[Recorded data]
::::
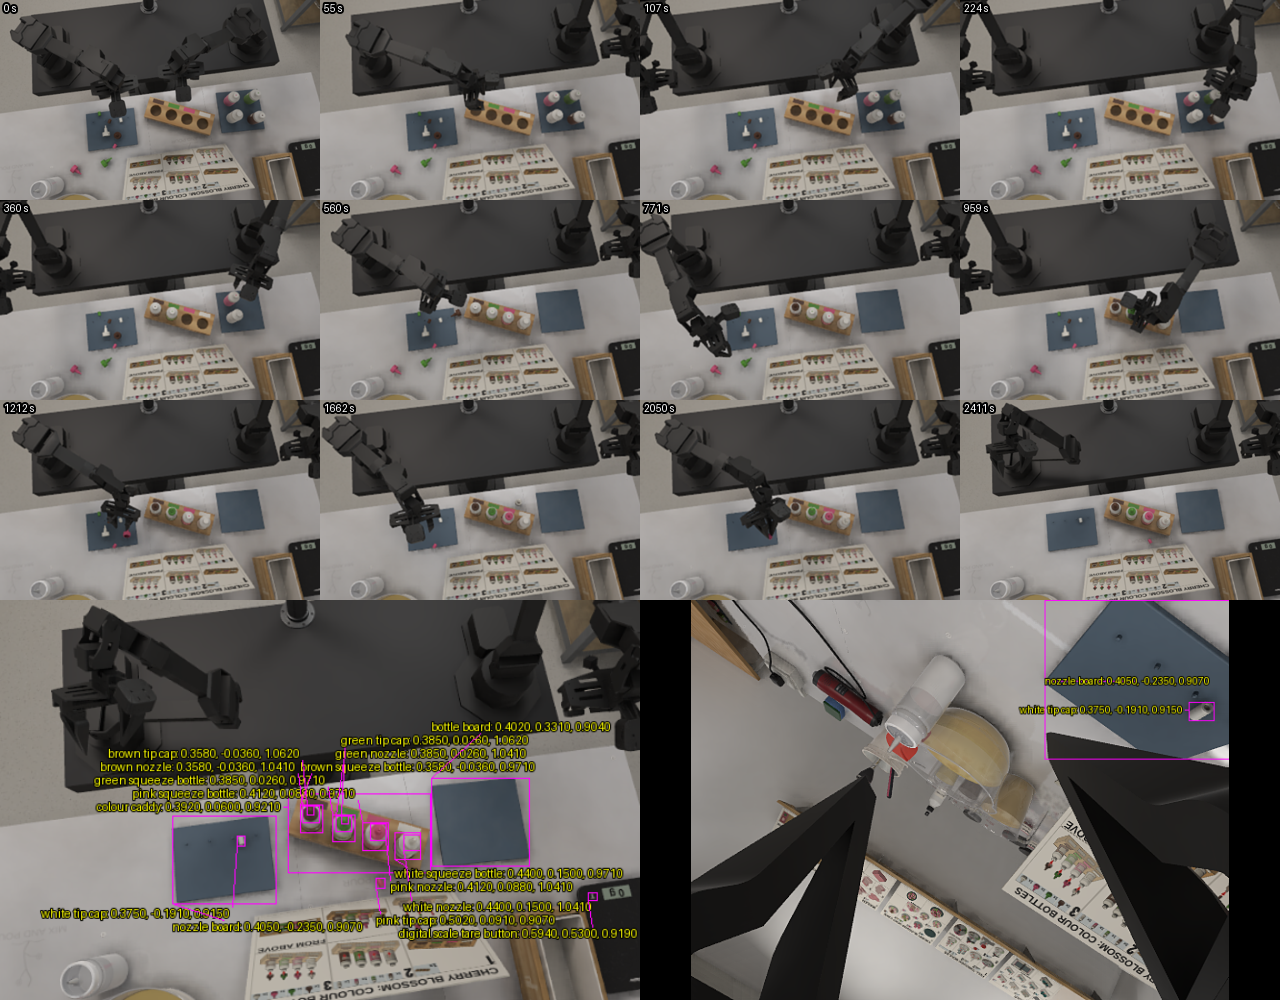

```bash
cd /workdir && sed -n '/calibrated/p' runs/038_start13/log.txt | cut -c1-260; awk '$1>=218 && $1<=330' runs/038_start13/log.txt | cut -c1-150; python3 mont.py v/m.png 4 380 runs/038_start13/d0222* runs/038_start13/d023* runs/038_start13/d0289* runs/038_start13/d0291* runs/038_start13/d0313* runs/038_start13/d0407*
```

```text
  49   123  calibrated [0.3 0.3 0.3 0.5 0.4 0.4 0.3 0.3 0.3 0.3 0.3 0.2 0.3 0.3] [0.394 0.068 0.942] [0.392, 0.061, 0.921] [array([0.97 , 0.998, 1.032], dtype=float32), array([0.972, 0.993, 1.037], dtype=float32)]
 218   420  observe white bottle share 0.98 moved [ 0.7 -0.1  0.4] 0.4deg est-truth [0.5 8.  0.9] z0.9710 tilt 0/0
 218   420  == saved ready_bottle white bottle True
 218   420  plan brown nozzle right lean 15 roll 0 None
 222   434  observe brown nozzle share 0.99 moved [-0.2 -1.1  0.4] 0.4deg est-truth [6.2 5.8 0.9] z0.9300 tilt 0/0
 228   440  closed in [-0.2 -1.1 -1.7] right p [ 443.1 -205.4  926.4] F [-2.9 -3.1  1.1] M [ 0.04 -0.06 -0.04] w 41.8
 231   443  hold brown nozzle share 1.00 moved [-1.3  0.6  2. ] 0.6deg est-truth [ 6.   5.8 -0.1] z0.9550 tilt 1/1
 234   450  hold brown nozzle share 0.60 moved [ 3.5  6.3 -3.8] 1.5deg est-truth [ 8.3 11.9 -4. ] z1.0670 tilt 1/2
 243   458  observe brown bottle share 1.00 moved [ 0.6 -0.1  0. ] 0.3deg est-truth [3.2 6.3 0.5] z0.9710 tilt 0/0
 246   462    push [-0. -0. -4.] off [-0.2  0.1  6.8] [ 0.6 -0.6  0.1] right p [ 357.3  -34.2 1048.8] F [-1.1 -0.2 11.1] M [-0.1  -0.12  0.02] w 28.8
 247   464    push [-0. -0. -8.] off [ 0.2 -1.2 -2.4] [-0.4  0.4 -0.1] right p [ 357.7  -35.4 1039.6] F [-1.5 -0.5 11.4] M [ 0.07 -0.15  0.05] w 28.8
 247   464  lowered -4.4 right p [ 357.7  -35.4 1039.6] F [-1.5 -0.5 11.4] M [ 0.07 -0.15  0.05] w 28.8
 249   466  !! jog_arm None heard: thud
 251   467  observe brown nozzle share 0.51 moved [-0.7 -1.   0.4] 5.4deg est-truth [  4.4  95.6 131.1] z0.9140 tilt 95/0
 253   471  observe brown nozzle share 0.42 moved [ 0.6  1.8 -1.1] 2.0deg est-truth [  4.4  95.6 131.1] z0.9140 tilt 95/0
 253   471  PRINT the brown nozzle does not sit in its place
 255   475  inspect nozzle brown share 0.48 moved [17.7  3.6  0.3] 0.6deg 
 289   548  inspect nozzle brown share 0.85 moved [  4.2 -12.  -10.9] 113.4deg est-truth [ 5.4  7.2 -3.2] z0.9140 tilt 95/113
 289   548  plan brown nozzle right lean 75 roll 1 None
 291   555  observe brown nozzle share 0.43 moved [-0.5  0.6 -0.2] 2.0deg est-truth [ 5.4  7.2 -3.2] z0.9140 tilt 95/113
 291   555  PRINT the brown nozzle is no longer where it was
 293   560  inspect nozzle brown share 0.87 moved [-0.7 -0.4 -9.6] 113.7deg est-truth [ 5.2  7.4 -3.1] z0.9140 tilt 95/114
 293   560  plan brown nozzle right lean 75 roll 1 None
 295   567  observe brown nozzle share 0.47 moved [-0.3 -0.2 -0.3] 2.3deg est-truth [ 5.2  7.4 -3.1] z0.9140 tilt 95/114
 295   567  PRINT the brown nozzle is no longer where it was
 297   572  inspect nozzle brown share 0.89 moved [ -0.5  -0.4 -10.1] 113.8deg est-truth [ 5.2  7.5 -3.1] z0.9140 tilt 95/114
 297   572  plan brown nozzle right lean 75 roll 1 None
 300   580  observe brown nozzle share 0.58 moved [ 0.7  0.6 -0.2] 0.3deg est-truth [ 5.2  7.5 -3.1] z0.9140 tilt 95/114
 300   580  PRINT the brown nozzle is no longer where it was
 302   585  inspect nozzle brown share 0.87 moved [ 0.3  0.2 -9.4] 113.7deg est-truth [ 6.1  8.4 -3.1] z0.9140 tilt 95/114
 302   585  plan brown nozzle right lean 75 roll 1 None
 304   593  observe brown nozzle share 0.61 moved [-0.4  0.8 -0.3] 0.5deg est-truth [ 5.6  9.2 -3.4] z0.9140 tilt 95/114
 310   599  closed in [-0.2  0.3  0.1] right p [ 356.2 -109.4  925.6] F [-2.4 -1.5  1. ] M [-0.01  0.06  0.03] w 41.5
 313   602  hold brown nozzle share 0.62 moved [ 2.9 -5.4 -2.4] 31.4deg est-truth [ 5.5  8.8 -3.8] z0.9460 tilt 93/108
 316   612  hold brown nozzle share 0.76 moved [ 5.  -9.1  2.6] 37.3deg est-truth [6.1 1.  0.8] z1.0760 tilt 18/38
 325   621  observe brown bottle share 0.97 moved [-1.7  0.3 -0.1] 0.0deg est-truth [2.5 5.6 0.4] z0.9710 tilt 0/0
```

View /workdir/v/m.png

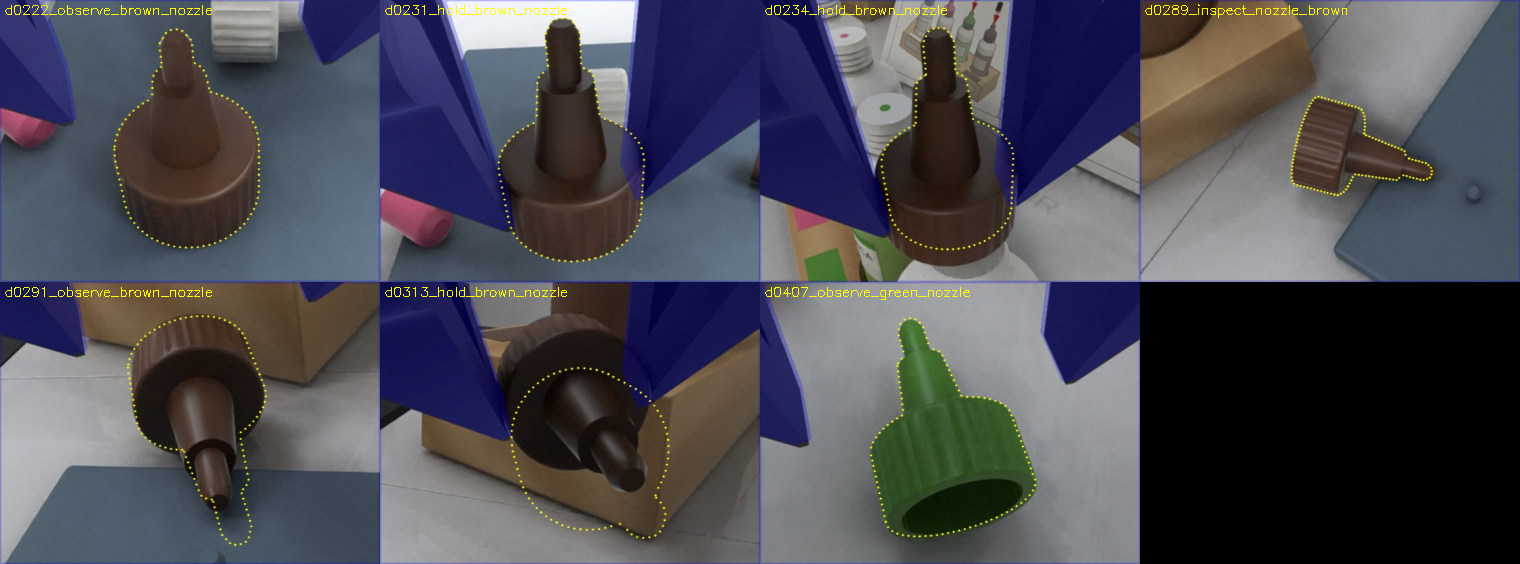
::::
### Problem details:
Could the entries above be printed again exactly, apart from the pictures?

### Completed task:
```bash
cd /workdir && sed -n '/calibrated/p' runs/038_start13/log.txt | cut -c1-260; awk '$1>=218 && $1<=330' runs/038_start13/log.txt | cut -c1-150; python3 mont.py v/m.png 4 380 runs/038_start13/d0222* runs/038_start13/d023* runs/038_start13/d0289* runs/038_start13/d0291* runs/038_start13/d0313* runs/038_start13/d0407*
```

```text
  49   123  calibrated [0.3 0.3 0.3 0.5 0.4 0.4 0.3 0.3 0.3 0.3 0.3 0.2 0.3 0.3] [0.394 0.068 0.942] [0.392, 0.061, 0.921] [array([0.97 , 0.998, 1.032], dtype=float32), array([0.972, 0.993, 1.037], dtype=float32)]
 218   420  observe white bottle share 0.98 moved [ 0.7 -0.1  0.4] 0.4deg est-truth [0.5 8.  0.9] z0.9710 tilt 0/0
 218   420  == saved ready_bottle white bottle True
 218   420  plan brown nozzle right lean 15 roll 0 None
 222   434  observe brown nozzle share 0.99 moved [-0.2 -1.1  0.4] 0.4deg est-truth [6.2 5.8 0.9] z0.9300 tilt 0/0
 228   440  closed in [-0.2 -1.1 -1.7] right p [ 443.1 -205.4  926.4] F [-2.9 -3.1  1.1] M [ 0.04 -0.06 -0.04] w 41.8
 231   443  hold brown nozzle share 1.00 moved [-1.3  0.6  2. ] 0.6deg est-truth [ 6.   5.8 -0.1] z0.9550 tilt 1/1
 234   450  hold brown nozzle share 0.60 moved [ 3.5  6.3 -3.8] 1.5deg est-truth [ 8.3 11.9 -4. ] z1.0670 tilt 1/2
 243   458  observe brown bottle share 1.00 moved [ 0.6 -0.1  0. ] 0.3deg est-truth [3.2 6.3 0.5] z0.9710 tilt 0/0
 246   462    push [-0. -0. -4.] off [-0.2  0.1  6.8] [ 0.6 -0.6  0.1] right p [ 357.3  -34.2 1048.8] F [-1.1 -0.2 11.1] M [-0.1  -0.12  0.02] w 28.8
 247   464    push [-0. -0. -8.] off [ 0.2 -1.2 -2.4] [-0.4  0.4 -0.1] right p [ 357.7  -35.4 1039.6] F [-1.5 -0.5 11.4] M [ 0.07 -0.15  0.05] w 28.8
 247   464  lowered -4.4 right p [ 357.7  -35.4 1039.6] F [-1.5 -0.5 11.4] M [ 0.07 -0.15  0.05] w 28.8
 249   466  !! jog_arm None heard: thud
 251   467  observe brown nozzle share 0.51 moved [-0.7 -1.   0.4] 5.4deg est-truth [  4.4  95.6 131.1] z0.9140 tilt 95/0
 253   471  observe brown nozzle share 0.42 moved [ 0.6  1.8 -1.1] 2.0deg est-truth [  4.4  95.6 131.1] z0.9140 tilt 95/0
 253   471  PRINT the brown nozzle does not sit in its place
 255   475  inspect nozzle brown share 0.48 moved [17.7  3.6  0.3] 0.6deg 
 289   548  inspect nozzle brown share 0.85 moved [  4.2 -12.  -10.9] 113.4deg est-truth [ 5.4  7.2 -3.2] z0.9140 tilt 95/113
 289   548  plan brown nozzle right lean 75 roll 1 None
 291   555  observe brown nozzle share 0.43 moved [-0.5  0.6 -0.2] 2.0deg est-truth [ 5.4  7.2 -3.2] z0.9140 tilt 95/113
 291   555  PRINT the brown nozzle is no longer where it was
 293   560  inspect nozzle brown share 0.87 moved [-0.7 -0.4 -9.6] 113.7deg est-truth [ 5.2  7.4 -3.1] z0.9140 tilt 95/114
 293   560  plan brown nozzle right lean 75 roll 1 None
 295   567  observe brown nozzle share 0.47 moved [-0.3 -0.2 -0.3] 2.3deg est-truth [ 5.2  7.4 -3.1] z0.9140 tilt 95/114
 295   567  PRINT the brown nozzle is no longer where it was
 297   572  inspect nozzle brown share 0.89 moved [ -0.5  -0.4 -10.1] 113.8deg est-truth [ 5.2  7.5 -3.1] z0.9140 tilt 95/114
 297   572  plan brown nozzle right lean 75 roll 1 None
 300   580  observe brown nozzle share 0.58 moved [ 0.7  0.6 -0.2] 0.3deg est-truth [ 5.2  7.5 -3.1] z0.9140 tilt 95/114
 300   580  PRINT the brown nozzle is no longer where it was
 302   585  inspect nozzle brown share 0.87 moved [ 0.3  0.2 -9.4] 113.7deg est-truth [ 6.1  8.4 -3.1] z0.9140 tilt 95/114
 302   585  plan brown nozzle right lean 75 roll 1 None
 304   593  observe brown nozzle share 0.61 moved [-0.4  0.8 -0.3] 0.5deg est-truth [ 5.6  9.2 -3.4] z0.9140 tilt 95/114
 310   599  closed in [-0.2  0.3  0.1] right p [ 356.2 -109.4  925.6] F [-2.4 -1.5  1. ] M [-0.01  0.06  0.03] w 41.5
 313   602  hold brown nozzle share 0.62 moved [ 2.9 -5.4 -2.4] 31.4deg est-truth [ 5.5  8.8 -3.8] z0.9460 tilt 93/108
 316   612  hold brown nozzle share 0.76 moved [ 5.  -9.1  2.6] 37.3deg est-truth [6.1 1.  0.8] z1.0760 tilt 18/38
 325   621  observe brown bottle share 0.97 moved [-1.7  0.3 -0.1] 0.0deg est-truth [2.5 5.6 0.4] z0.9710 tilt 0/0
```

View /workdir/v/m.png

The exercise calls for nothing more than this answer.